Venetian blinds are versatile and efficient. They can be adjusted without too much difficulty, to control the amount of light required or to allow you some privacy.


The blinds come in bold, bright colors, contemporary patterns and textures.


Before the modern venetian blinds were created, a primitive form of blind had been in use for centuries, serving a similar function to the blinds of today.


Inhabitants of these earlier times would hang wet cloths over the windows in their huts for cooling purposes.


Reeds were attached together by the Egyptians. The Chinese used bamboos in a similar way, and as time went by cloths became more delicate and pleasing to the eye.
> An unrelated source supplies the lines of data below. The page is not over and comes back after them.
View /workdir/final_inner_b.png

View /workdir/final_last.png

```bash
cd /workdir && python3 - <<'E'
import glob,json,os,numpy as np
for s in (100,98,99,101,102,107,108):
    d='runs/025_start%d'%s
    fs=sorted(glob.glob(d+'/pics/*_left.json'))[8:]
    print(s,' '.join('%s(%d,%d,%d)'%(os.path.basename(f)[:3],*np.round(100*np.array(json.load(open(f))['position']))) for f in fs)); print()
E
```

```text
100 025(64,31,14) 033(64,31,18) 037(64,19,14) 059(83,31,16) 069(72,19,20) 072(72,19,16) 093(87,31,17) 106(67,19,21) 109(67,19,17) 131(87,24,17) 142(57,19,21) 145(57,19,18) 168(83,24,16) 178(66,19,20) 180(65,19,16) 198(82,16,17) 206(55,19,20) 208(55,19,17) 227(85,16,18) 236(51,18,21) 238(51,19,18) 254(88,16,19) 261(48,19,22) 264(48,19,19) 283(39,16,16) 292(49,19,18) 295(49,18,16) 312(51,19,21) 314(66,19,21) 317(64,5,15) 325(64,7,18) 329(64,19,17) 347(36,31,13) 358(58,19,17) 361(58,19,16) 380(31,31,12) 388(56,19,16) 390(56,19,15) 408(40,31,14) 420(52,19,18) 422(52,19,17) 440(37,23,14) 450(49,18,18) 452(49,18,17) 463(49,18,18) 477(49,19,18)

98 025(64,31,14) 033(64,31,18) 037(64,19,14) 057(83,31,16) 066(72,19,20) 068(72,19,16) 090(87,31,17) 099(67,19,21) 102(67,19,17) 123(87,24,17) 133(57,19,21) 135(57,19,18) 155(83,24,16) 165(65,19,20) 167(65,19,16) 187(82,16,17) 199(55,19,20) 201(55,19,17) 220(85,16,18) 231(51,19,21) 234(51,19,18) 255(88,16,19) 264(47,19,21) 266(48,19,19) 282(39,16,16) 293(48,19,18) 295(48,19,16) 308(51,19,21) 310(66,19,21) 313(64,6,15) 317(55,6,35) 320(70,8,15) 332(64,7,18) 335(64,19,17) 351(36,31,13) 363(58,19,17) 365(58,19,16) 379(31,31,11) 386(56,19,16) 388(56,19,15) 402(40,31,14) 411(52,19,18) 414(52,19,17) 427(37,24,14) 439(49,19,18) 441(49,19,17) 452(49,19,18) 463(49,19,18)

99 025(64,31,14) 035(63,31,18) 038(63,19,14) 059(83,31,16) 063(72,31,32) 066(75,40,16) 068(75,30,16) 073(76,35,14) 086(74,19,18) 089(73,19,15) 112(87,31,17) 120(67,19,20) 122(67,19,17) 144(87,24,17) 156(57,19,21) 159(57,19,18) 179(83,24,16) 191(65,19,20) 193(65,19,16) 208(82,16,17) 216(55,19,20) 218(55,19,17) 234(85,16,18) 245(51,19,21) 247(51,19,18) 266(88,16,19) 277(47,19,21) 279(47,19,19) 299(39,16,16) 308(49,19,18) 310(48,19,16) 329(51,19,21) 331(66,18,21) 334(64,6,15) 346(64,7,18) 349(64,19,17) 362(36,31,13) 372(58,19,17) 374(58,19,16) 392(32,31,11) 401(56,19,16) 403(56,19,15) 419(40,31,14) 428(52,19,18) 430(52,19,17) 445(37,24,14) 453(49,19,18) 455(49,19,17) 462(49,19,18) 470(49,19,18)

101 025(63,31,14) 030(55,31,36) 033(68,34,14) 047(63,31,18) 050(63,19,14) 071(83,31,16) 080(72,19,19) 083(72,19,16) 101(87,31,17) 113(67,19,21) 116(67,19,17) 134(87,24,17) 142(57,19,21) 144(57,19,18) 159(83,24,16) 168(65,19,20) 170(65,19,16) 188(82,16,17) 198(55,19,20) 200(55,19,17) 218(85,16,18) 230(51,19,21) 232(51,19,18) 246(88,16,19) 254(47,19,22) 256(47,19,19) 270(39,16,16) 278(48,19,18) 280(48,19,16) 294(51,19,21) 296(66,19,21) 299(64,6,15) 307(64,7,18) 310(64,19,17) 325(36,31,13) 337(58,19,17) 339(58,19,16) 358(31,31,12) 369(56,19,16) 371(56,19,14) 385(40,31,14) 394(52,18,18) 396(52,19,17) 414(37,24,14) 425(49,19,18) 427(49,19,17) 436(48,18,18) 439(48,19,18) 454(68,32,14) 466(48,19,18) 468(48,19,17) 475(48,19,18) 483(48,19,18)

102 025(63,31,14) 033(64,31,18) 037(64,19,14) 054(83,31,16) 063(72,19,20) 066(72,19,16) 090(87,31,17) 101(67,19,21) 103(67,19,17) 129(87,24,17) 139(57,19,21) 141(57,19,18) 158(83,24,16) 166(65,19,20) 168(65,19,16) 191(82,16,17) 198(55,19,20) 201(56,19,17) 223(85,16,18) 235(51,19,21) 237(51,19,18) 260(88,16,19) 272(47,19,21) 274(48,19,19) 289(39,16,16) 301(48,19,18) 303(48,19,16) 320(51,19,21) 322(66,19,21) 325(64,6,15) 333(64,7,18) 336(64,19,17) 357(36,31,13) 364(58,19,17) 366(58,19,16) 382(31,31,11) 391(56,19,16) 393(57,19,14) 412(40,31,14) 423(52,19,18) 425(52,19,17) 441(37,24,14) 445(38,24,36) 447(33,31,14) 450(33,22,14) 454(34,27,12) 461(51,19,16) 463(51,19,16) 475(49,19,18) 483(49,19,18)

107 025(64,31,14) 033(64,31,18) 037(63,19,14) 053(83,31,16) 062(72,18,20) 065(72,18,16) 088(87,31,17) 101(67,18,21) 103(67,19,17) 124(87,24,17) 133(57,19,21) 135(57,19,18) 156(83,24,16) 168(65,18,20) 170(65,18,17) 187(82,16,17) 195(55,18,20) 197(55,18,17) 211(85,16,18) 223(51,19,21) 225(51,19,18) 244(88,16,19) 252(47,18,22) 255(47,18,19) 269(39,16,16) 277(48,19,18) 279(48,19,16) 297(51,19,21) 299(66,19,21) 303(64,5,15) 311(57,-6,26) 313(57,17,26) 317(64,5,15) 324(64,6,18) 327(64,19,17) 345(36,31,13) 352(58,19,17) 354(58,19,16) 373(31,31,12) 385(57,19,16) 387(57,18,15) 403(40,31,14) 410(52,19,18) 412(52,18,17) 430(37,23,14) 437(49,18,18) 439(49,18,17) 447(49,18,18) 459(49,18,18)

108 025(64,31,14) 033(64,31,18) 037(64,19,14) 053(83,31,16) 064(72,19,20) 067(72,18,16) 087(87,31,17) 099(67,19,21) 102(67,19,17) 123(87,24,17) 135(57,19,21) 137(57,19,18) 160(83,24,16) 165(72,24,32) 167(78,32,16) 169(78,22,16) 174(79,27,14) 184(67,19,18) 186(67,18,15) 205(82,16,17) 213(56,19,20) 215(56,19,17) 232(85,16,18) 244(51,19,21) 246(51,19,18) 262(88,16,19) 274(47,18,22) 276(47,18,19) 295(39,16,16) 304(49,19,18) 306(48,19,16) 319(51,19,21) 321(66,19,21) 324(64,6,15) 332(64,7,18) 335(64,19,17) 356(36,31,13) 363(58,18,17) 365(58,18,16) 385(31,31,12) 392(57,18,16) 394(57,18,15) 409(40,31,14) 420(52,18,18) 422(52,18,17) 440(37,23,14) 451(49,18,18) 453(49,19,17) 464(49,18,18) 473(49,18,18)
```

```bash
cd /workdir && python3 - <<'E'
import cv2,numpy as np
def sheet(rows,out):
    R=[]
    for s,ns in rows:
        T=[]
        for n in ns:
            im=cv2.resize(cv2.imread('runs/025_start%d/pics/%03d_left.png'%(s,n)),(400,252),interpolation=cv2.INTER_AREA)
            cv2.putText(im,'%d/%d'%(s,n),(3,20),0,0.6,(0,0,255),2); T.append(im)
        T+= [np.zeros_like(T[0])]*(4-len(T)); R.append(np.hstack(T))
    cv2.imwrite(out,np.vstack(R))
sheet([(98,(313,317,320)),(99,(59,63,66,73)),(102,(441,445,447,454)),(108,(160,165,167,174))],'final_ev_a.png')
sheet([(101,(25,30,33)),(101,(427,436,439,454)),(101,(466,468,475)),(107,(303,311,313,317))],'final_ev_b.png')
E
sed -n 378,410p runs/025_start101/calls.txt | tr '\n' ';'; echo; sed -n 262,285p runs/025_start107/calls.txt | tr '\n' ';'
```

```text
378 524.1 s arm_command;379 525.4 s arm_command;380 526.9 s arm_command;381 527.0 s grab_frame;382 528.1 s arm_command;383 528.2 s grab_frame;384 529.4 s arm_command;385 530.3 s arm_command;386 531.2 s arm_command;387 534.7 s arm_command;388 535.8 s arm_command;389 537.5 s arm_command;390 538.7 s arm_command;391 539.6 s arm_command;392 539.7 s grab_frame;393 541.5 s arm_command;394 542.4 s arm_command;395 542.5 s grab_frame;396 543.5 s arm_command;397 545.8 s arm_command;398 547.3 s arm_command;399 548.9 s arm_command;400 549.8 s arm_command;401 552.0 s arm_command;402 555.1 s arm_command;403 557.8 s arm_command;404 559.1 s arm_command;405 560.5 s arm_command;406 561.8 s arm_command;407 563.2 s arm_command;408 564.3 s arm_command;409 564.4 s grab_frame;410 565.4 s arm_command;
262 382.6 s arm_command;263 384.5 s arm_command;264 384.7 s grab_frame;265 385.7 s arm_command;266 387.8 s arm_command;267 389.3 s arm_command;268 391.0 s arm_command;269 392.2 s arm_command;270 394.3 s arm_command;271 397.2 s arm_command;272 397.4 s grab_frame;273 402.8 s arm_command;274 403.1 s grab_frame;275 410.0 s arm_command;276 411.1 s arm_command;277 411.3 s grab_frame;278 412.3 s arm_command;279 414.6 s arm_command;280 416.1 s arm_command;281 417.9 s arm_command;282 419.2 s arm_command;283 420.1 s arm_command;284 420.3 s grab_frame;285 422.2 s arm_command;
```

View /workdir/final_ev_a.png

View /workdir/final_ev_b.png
Travelling Venetian traders came across a type of venetian blind in Persia and introduced them to Venice and Paris.


John Webster, who came from London, was the trailblazer of venetian blinds in the United States in 1767.


Venetian blinds were on show at the Independence Hall in Philadelphia when the Declaration of Independence was signed.


John Hampson, of New Orleans, designed a method to adjust the angle of the slats in 1841.


At the end of the 19th Century and the beginning of the 20th Century wooden blinds were still extremely popular in America.


Venetian blinds are slatted with a number of long horizontal strips of metal or vinyl connected in rows.


As a rule the slats are attached with string so that they can be turned to allow the light to pass through them.


They can also be turned flat to block the light from outside.


Usually, the turning of the slats is accomplished by rotating a metal plastic piece found at the upper corner of the blinds.


A string or pull allows the blinds to be raised as well as removing them entirely from obscuring the window.


Battery operated remote controlled venetian blinds are the perfect answer for the less abled person.